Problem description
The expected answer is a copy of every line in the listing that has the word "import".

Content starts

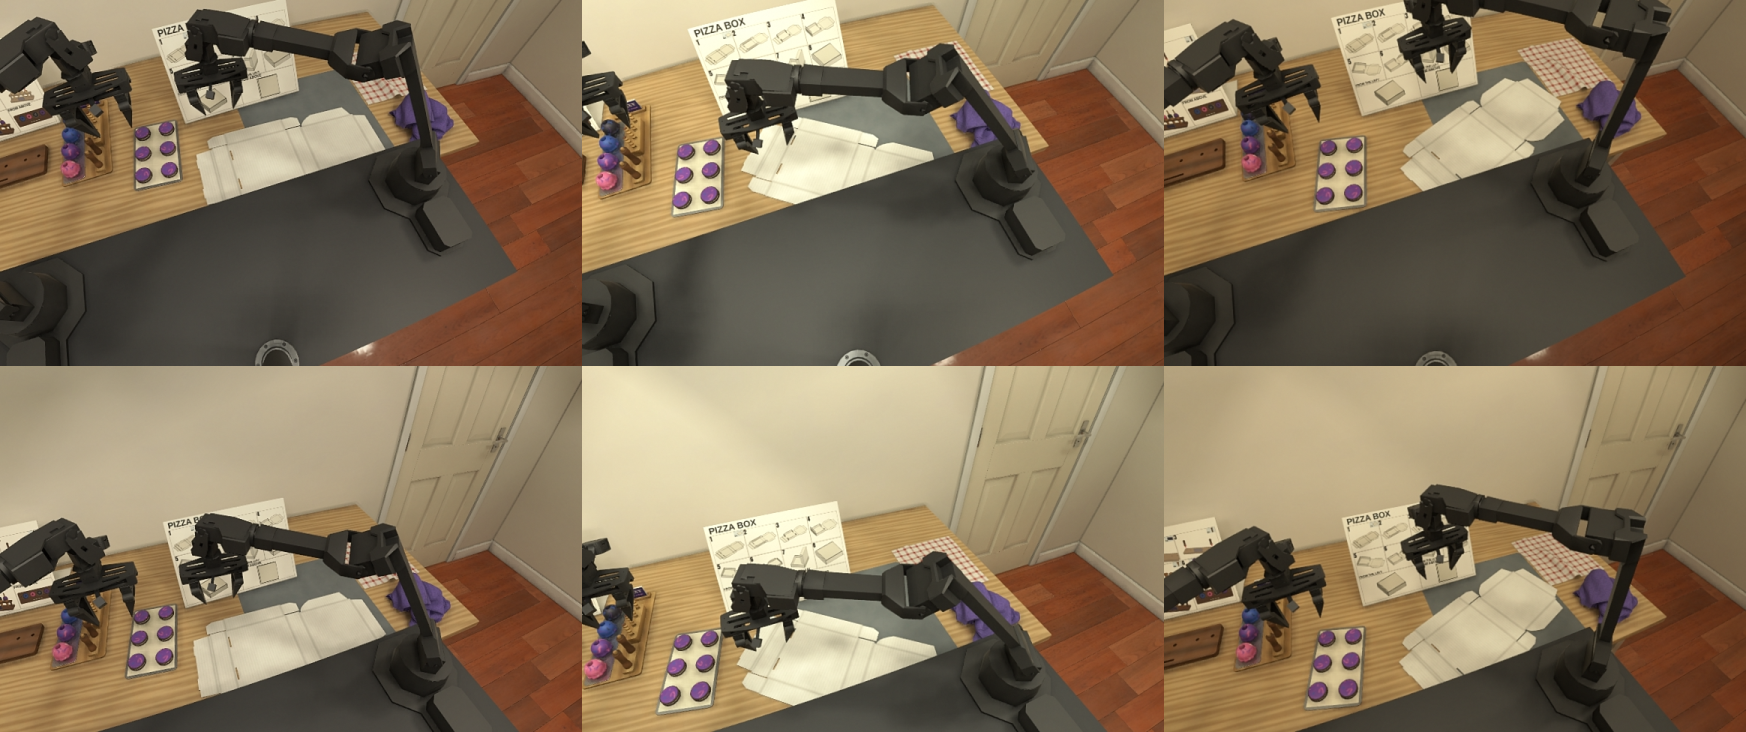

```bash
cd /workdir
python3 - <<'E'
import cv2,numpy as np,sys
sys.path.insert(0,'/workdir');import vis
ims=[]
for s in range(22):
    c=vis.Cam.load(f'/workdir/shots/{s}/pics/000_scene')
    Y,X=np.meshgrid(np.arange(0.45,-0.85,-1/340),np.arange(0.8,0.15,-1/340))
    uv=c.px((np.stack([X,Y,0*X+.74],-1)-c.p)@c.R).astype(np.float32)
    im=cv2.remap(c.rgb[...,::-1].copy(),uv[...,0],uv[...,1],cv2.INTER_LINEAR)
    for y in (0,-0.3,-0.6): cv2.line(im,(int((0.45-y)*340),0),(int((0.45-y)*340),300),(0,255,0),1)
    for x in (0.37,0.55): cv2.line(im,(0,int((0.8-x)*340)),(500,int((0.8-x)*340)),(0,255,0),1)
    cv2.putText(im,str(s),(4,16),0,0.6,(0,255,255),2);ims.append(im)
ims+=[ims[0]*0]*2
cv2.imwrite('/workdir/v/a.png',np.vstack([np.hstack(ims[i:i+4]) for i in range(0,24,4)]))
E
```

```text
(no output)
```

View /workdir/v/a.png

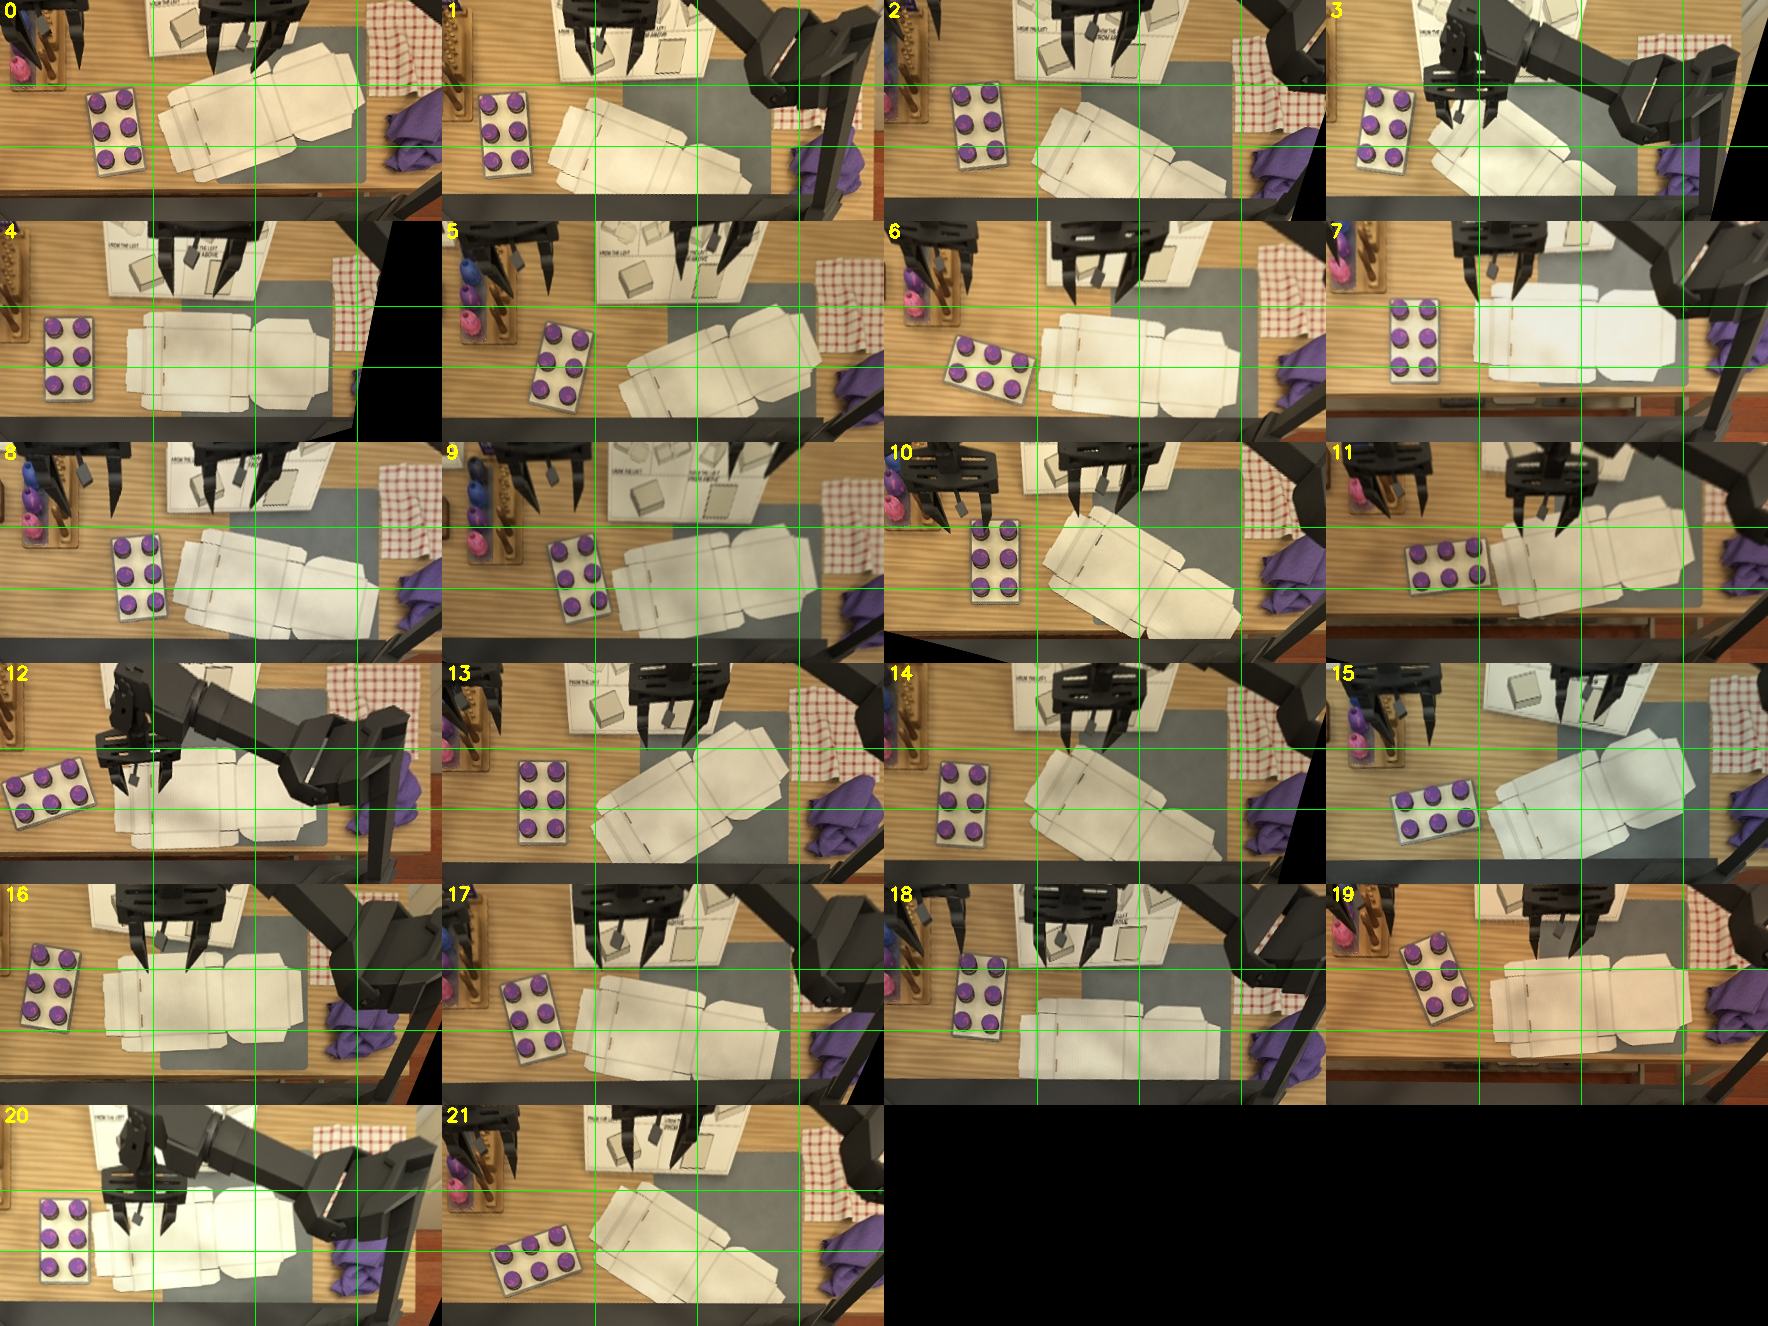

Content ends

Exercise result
import cv2,numpy as np,sys
sys.path.insert(0,'/workdir');import vis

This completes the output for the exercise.